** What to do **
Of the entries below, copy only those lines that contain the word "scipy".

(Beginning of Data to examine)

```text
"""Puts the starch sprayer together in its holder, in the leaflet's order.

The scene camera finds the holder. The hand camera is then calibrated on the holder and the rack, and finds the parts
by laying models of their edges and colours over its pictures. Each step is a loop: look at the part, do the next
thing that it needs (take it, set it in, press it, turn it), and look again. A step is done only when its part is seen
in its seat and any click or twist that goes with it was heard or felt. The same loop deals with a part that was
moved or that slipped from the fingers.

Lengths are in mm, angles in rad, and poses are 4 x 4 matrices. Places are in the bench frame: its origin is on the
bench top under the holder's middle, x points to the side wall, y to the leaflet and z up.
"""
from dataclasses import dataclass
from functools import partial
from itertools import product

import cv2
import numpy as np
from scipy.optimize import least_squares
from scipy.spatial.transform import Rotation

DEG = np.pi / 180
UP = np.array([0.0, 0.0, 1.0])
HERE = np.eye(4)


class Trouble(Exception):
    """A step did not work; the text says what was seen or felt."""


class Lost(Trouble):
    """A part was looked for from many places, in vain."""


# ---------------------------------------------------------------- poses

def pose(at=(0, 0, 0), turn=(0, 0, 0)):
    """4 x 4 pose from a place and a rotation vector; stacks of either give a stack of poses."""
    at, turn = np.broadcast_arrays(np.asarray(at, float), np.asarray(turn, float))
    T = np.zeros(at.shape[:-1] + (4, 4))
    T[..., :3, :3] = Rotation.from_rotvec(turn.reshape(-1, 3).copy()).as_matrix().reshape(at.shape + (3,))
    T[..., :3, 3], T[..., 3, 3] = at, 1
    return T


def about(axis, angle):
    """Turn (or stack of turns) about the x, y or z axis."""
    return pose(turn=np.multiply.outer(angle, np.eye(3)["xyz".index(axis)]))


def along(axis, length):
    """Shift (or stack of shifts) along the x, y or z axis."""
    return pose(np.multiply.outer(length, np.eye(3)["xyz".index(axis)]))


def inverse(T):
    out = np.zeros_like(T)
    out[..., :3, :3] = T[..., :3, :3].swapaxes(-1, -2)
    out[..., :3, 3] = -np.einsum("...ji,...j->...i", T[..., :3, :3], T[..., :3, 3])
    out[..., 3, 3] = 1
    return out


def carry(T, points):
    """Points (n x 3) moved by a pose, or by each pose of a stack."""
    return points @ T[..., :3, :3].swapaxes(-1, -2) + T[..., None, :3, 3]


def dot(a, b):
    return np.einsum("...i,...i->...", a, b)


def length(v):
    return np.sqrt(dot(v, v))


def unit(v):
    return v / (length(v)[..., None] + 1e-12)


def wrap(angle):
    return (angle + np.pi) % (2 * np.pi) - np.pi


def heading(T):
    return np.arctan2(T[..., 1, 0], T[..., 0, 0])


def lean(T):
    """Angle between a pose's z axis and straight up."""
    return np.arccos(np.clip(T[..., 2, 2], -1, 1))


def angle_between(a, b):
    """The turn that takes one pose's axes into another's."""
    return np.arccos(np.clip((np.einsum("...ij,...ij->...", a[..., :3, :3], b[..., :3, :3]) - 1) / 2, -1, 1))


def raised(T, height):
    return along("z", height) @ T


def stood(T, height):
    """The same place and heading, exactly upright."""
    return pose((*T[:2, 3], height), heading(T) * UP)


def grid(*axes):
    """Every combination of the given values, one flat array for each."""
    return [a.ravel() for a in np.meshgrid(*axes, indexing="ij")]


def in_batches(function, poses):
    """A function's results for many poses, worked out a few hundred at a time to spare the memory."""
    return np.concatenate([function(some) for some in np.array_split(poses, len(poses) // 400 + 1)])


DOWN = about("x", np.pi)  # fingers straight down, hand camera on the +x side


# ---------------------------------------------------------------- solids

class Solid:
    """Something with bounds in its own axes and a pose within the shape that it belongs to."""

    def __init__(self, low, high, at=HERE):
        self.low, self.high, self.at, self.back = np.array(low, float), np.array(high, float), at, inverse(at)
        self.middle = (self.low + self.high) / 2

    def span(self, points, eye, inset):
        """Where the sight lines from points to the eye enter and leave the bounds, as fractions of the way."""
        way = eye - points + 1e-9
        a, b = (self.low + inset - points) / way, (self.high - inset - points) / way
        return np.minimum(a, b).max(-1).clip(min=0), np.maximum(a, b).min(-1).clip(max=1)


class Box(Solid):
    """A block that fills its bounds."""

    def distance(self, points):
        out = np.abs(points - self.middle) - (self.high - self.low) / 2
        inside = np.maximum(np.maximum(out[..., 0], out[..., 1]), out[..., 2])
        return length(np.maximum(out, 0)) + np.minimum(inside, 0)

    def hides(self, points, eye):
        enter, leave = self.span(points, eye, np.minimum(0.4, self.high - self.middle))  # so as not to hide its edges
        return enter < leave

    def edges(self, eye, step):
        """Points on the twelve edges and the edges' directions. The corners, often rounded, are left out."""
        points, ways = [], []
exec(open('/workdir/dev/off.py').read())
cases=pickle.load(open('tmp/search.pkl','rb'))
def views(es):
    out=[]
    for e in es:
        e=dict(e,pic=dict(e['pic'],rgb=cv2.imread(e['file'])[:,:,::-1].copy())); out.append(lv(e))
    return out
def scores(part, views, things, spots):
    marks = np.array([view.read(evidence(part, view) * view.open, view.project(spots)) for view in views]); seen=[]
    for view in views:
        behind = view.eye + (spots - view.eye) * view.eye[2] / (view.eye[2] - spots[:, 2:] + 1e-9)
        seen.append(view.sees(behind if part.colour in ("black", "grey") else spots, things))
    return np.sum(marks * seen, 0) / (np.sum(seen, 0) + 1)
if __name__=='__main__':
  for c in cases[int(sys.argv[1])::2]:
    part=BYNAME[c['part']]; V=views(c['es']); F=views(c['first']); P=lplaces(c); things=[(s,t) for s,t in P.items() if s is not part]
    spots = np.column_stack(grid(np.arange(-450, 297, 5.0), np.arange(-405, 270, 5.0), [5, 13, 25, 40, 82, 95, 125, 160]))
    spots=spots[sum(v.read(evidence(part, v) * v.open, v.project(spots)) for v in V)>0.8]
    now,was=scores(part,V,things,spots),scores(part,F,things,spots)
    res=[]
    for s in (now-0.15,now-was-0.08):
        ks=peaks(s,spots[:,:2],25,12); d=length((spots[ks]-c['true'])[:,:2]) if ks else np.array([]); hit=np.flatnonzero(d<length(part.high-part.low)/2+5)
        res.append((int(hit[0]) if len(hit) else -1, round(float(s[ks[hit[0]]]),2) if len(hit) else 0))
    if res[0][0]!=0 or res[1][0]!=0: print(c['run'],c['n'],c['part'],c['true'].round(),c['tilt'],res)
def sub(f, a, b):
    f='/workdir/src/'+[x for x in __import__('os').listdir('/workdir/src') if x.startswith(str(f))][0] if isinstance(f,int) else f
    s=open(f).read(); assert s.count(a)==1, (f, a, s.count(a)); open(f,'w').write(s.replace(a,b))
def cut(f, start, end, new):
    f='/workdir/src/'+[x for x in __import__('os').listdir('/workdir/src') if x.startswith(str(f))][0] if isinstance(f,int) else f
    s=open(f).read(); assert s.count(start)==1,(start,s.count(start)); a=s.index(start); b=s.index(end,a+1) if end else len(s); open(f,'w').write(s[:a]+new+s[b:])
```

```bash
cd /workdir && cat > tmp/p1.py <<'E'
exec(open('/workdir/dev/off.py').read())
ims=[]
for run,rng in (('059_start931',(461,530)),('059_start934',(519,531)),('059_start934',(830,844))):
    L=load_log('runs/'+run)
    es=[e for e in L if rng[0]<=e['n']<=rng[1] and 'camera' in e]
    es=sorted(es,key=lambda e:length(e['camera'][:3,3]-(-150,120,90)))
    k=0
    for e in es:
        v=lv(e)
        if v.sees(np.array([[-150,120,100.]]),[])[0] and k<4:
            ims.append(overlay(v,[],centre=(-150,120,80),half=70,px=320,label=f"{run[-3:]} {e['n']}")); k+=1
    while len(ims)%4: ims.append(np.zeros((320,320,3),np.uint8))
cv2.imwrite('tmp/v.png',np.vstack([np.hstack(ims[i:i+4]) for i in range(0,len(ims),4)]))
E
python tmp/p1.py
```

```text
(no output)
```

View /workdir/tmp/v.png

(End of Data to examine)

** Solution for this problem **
from scipy.optimize import least_squares
from scipy.spatial.transform import Rotation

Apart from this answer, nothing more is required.